The Bad and the Ugly:

As your business grows, your web presence will too. You will need your website to do more and being able to manage SEO to a granular level becomes, even more important.

For our studio application, we needed custom pages and with every custom page we needed different Meta Descriptions. Unfortunately, we couldn’t have that with PhotoShelter.

Second, we needed a company that could offer support to our team seven days a week; Photoshelter has telephone support, but from 9-5 EST Monday through Friday. Most of our development occurs on the weekends, so often when we needed support, it just wasn’t happening until Monday, and even then it was slow going getting in touch with someone.

The user community isn’t pretty large either so when we posted to the community group; we usually didn’t get a response.
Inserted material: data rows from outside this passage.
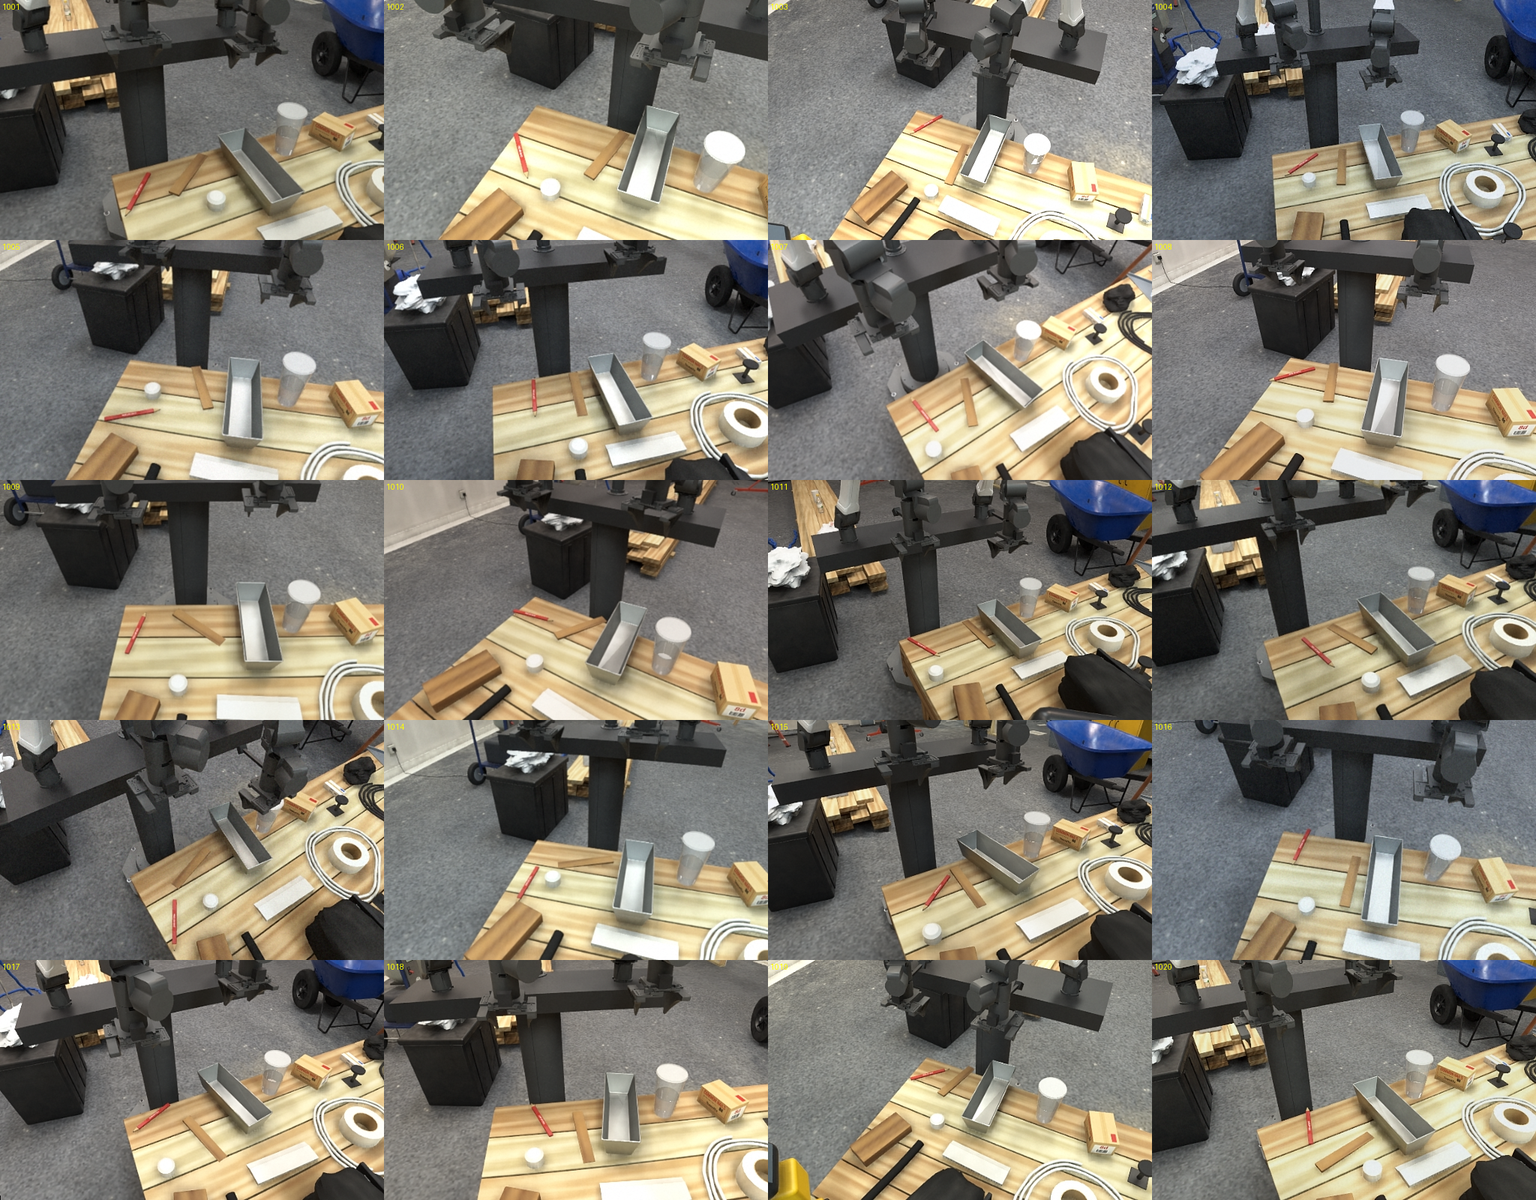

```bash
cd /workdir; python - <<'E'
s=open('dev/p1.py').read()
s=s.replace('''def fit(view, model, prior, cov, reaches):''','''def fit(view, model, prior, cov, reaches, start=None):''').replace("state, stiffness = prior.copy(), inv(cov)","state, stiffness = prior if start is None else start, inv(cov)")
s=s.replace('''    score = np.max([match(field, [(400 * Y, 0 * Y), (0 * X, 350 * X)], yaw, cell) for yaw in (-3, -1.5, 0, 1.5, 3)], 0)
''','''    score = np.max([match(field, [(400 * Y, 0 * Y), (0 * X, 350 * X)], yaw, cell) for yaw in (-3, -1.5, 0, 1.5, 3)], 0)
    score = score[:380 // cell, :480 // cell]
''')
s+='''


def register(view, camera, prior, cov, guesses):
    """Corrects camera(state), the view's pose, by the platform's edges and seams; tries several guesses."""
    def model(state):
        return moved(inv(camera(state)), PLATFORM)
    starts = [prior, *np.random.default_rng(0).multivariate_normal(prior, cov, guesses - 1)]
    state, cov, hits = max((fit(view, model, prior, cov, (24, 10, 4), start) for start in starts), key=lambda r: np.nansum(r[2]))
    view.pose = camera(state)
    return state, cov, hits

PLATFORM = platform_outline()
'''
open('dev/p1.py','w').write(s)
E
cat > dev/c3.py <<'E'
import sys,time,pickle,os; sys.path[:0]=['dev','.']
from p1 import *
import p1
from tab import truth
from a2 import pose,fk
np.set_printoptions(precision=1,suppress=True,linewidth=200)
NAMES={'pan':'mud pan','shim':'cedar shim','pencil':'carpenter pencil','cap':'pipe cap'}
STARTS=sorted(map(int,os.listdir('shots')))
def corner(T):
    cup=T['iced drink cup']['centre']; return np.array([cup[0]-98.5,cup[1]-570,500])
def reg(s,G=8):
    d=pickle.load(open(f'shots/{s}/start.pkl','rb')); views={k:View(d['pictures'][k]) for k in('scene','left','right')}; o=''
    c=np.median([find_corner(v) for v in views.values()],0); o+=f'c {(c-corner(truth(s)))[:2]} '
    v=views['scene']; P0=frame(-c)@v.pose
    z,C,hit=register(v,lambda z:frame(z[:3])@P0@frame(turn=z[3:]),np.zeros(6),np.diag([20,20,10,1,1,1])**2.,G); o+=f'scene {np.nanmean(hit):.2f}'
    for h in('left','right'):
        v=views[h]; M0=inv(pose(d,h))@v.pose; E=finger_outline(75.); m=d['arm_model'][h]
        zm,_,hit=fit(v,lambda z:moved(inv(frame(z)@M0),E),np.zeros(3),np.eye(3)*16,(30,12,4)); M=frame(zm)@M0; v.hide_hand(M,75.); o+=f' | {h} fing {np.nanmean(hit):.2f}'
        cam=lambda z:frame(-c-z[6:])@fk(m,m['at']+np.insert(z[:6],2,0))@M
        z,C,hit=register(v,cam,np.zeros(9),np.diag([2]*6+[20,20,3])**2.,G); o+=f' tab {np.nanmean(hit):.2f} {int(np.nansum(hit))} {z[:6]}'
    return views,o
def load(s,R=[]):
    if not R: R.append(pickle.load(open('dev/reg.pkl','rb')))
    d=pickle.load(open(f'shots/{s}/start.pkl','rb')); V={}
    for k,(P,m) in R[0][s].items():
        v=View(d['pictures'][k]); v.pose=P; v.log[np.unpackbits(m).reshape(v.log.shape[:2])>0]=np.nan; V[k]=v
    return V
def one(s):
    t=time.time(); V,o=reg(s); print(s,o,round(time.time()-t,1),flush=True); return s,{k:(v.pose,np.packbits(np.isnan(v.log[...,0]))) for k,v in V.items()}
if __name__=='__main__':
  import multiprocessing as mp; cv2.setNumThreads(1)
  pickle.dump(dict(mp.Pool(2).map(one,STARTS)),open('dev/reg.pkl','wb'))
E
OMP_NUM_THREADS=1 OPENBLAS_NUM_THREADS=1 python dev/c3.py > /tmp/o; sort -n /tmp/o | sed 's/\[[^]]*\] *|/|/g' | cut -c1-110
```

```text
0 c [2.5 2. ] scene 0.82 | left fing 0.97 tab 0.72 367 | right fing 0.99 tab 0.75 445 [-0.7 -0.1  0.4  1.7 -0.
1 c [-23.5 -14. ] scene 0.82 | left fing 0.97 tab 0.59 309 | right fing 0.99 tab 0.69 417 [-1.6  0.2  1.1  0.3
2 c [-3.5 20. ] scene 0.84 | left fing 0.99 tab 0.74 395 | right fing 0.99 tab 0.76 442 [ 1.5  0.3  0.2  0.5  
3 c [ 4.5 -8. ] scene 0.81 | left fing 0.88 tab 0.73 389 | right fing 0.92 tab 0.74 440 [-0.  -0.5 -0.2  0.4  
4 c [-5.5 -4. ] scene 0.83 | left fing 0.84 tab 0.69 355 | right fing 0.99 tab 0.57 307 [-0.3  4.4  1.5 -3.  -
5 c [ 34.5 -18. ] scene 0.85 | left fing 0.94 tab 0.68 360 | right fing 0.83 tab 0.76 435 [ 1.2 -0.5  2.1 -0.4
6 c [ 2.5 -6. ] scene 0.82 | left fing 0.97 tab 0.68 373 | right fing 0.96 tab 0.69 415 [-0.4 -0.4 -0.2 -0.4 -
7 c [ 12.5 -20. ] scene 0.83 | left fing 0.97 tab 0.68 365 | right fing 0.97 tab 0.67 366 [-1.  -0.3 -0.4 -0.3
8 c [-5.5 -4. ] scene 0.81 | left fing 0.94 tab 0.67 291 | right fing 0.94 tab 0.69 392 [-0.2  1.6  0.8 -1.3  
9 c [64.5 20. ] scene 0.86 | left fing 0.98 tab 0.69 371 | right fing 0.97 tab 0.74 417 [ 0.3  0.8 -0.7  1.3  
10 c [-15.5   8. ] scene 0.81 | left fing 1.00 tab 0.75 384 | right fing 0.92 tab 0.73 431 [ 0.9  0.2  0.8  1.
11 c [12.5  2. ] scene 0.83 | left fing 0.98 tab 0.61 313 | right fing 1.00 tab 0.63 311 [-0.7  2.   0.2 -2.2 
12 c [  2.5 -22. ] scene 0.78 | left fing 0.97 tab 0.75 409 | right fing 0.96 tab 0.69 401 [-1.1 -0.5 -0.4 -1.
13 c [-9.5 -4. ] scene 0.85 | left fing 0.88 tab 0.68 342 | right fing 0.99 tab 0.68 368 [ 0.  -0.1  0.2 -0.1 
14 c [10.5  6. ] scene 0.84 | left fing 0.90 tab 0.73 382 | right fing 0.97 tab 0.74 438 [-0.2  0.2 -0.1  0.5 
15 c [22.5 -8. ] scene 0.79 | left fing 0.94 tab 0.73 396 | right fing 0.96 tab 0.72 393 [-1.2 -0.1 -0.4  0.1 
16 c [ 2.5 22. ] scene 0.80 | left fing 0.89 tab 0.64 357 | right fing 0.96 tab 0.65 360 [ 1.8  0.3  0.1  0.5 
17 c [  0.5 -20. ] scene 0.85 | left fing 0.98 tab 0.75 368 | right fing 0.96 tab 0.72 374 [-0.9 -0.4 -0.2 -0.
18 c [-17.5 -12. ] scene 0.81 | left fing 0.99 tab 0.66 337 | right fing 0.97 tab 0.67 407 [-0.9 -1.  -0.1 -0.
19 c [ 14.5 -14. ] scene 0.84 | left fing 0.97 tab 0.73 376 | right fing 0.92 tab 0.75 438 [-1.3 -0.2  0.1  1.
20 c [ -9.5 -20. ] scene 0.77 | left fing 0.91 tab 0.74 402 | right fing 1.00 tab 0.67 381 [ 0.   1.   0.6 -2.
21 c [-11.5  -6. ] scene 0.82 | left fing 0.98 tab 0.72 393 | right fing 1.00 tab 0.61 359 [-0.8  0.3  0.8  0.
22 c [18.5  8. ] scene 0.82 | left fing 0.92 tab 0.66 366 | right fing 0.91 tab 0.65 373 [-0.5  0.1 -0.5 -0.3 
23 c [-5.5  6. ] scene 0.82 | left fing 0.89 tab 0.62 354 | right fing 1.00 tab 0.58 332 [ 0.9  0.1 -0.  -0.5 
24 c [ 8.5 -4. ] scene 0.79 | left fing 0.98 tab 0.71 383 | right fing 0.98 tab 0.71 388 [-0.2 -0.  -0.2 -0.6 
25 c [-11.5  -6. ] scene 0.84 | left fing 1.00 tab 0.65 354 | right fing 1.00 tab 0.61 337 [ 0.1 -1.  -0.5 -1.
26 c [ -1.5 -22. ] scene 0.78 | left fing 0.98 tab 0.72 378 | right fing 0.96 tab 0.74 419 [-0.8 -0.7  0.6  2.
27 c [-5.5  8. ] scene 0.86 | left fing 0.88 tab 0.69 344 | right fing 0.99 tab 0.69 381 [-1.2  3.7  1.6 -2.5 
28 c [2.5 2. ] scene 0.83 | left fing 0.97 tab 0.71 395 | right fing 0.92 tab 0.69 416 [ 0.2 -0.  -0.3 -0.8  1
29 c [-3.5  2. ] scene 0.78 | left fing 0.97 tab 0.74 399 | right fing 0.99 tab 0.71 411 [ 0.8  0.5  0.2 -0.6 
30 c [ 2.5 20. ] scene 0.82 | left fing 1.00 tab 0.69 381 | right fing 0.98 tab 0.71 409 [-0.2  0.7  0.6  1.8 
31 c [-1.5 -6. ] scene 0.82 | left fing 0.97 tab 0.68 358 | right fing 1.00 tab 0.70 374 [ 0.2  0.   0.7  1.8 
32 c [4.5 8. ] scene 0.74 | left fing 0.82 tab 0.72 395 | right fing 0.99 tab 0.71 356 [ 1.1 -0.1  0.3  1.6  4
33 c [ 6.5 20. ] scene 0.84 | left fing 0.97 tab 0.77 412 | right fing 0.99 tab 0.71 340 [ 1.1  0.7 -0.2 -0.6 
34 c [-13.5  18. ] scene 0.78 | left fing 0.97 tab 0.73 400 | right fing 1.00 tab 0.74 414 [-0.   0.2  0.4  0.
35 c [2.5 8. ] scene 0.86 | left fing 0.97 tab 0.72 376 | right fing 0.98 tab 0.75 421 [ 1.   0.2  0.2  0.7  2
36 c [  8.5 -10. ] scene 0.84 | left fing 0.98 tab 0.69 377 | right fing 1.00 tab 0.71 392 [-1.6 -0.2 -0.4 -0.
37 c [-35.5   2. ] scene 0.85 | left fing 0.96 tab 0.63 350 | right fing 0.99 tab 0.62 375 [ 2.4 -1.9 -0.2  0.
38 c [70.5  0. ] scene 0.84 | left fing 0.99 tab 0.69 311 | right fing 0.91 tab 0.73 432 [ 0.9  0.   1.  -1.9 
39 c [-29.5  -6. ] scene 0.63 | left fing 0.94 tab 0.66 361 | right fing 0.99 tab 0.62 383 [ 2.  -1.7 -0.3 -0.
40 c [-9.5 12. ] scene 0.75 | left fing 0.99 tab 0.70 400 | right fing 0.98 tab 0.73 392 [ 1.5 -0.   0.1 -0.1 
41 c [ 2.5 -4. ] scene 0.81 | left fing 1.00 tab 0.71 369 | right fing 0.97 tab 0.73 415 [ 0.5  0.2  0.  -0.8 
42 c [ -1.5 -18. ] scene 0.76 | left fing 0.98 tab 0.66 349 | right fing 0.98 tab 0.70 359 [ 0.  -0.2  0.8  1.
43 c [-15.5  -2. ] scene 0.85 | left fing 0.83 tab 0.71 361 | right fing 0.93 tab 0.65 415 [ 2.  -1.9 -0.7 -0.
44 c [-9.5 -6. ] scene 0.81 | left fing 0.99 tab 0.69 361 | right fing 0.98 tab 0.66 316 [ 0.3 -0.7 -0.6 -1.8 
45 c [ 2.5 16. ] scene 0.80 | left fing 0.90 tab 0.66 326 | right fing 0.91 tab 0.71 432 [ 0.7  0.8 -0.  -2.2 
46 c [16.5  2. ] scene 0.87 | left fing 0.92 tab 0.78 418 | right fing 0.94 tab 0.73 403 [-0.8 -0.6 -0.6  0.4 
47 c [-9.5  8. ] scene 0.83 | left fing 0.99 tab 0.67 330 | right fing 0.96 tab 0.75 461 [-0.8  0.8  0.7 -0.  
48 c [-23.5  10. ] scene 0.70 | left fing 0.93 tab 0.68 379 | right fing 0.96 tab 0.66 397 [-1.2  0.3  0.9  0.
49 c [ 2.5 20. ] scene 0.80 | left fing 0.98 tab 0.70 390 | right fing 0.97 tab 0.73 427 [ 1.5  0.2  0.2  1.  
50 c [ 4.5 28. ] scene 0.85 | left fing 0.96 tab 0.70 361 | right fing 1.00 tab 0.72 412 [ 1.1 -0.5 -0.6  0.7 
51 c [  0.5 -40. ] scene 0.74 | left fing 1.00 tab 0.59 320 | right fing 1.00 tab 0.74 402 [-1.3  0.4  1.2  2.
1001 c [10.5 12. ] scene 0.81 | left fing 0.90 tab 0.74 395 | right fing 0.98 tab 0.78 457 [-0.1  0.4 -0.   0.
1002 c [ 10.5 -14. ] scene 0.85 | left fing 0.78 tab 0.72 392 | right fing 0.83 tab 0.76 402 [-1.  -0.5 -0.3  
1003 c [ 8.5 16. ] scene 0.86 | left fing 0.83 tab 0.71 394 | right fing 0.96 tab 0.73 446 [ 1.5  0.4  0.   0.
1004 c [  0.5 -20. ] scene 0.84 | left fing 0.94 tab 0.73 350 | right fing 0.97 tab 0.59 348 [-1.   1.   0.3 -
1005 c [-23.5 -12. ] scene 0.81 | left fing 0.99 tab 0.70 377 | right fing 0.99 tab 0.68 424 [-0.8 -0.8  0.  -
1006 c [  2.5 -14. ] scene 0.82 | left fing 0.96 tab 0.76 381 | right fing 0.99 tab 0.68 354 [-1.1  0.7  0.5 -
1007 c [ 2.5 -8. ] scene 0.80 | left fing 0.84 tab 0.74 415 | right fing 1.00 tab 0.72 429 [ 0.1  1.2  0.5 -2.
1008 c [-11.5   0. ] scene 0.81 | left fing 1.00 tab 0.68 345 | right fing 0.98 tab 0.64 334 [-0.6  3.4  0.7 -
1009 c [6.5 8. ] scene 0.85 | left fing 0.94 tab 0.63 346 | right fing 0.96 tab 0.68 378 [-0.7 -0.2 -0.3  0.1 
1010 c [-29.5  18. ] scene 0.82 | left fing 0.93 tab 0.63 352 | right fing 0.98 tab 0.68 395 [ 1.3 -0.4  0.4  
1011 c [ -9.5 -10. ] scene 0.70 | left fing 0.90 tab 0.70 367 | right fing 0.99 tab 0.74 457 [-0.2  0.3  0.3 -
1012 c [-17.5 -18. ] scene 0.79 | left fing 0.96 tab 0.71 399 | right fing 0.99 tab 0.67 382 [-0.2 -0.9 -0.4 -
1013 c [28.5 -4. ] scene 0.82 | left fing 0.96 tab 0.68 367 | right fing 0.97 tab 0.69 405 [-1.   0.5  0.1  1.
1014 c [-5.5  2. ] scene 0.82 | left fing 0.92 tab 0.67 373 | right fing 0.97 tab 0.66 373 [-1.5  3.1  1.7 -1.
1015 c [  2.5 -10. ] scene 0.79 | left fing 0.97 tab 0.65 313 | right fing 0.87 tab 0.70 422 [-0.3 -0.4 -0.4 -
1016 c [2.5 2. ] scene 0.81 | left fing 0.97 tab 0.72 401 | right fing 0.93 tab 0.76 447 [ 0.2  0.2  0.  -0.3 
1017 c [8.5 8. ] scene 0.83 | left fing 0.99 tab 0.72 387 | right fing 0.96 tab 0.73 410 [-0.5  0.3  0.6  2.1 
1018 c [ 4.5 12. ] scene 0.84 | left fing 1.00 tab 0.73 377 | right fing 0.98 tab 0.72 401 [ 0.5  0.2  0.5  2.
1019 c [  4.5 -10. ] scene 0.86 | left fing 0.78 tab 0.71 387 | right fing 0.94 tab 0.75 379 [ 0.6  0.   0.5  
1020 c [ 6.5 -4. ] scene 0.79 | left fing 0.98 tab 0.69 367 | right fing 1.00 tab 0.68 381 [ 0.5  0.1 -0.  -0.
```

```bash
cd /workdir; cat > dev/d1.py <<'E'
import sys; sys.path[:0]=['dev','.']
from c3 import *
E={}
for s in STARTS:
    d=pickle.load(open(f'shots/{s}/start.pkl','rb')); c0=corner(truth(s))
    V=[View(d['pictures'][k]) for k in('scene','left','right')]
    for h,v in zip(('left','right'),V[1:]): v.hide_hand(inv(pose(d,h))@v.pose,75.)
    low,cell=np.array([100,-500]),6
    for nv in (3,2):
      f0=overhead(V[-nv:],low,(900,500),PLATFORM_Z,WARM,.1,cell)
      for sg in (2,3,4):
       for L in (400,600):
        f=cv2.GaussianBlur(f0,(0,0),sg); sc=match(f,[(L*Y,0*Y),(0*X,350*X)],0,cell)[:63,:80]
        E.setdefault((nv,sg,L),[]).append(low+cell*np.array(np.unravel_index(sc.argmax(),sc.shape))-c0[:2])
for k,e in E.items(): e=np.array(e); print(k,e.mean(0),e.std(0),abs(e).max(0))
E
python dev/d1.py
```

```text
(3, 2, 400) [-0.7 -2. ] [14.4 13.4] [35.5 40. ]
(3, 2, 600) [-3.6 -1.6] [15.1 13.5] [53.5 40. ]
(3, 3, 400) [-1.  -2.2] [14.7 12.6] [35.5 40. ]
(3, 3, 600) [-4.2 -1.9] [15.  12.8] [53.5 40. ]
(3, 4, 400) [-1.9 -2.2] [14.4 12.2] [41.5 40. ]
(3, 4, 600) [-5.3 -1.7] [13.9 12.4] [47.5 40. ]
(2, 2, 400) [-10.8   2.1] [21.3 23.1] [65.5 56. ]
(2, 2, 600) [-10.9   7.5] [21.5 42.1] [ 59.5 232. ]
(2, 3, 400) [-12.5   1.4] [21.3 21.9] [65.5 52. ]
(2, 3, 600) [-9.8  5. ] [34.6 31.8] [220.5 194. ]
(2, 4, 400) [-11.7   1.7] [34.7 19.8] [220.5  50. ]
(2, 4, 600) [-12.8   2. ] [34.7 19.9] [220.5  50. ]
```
I always felt bad about leaving Photoshelter because their product was spiffy and focused on your images, which was nice. Most commercial products out there provide you all the bells and whistles, but that can detract from your photography.

I always missed how Photoshelter took care of my images and decided to revisit them when I saw that the legendary Joe McNally uses them. I thought things might have improved, so we signed up a for another trial, but alas, the same issues.

The Good – No the Great!

So I thought to myself if Joe is using them what gives? He certainly must have high demands of his web presence? Well if you look closely at Joe’s website, it is a blend, he uses Photoshelter for his portfolio and then WordPress for all the other stuff. Okay, I could live with that too, but I want something of a seamless integration. What you see here today is that vision!

I haven’t found a tool yet, and there are numerous ones out there that provide the level of image management and security that Photoshelter provides and by using WordPress for everything else, I can have my custom pages, the granular control over my SEO and one of the best online image management portals out there.

The only way you could get something like this today would be to spend the money and design it yourself, so this is the next best thing. Sure it means that I have to use two different tools for my website presence, but it is a small price to pay.

Sometimes you just need to take a second look at things to see the potential, had it not been for the closer scrutiny that we conducted with Joe McNally’s site we would have passed Photoshelter yet once again.

If you are a photographer that cares for his or her images, take a look at Photoshelter.